Al ruido aquel, a la explosión como un fogonazo (¿se había iluminado la noche o el fogonazo sólo había estallado en su cerebro ?) que lo había dejado todo blanco durante algunas décimas de segundo, con una blancura que había hecho que la noche fuera a continuación todavía más negra, había sucedido ese otro gemido metálico, como de somier viejo, que había seguido sonando a sus espaldas durante unos instantes, hasta que se habían quedado solos sus pasos, los crujidos que él provocaba, sus pisadas en la hierba seca, sus jadeos. (LCM, 29)

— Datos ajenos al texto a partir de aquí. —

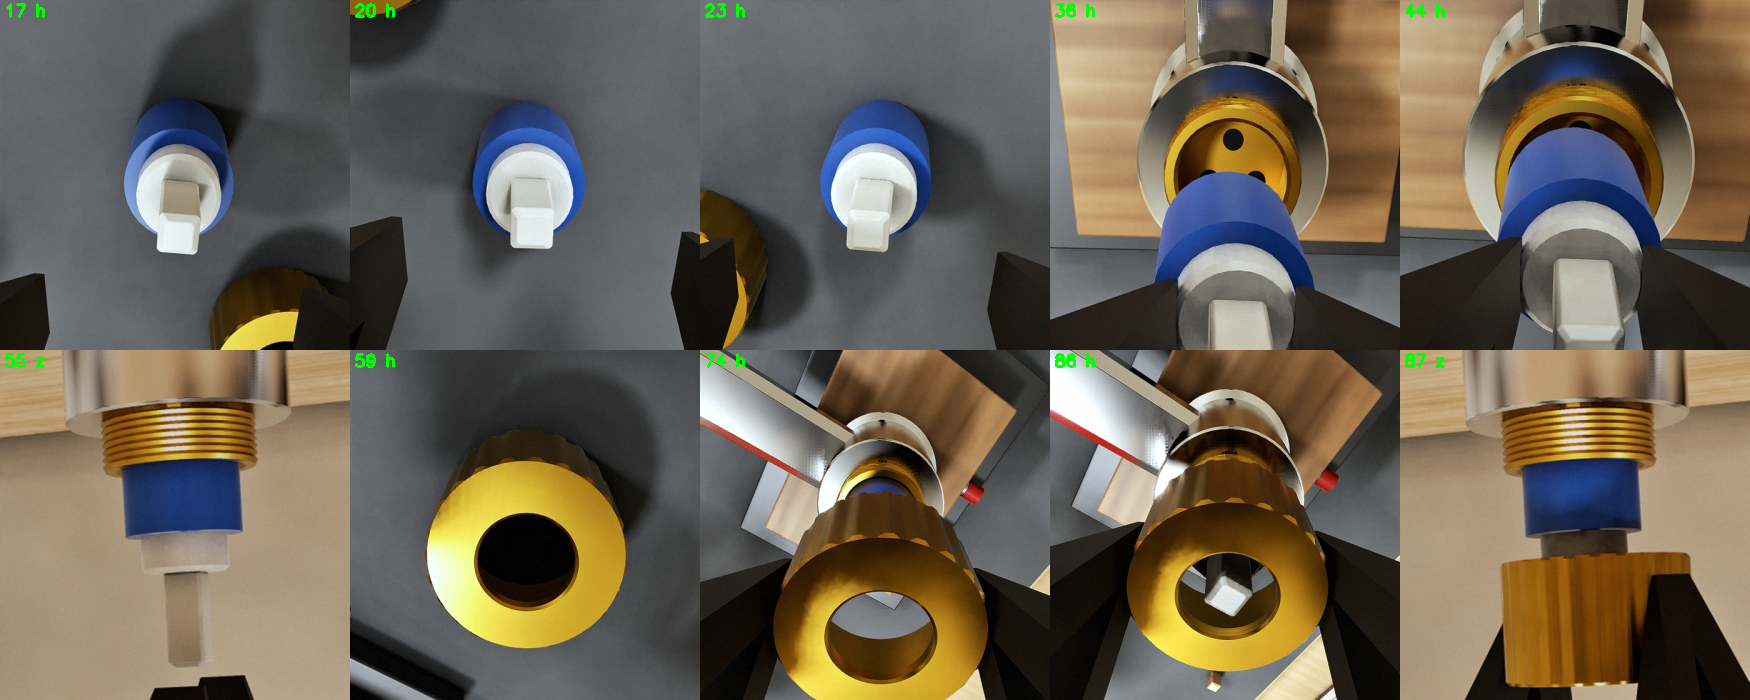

Además, la urgencia de huida, verdadero motivo de ese capítulo, relega el episodio de la muerte del “Viejo” a un segundo plano. Ésta queda como cubierta por la angustia creciente del fugitivo, plasmada en un torbellino de percepciones físicas. El cuerpo jadeante, asustado y doloroso se impone con vehemencia contra toda clarividencia, y la lucidez estalla, tan sólo, cuando el personaje comprende que está siendo apaleado por sus perseguidores (LCM, 30).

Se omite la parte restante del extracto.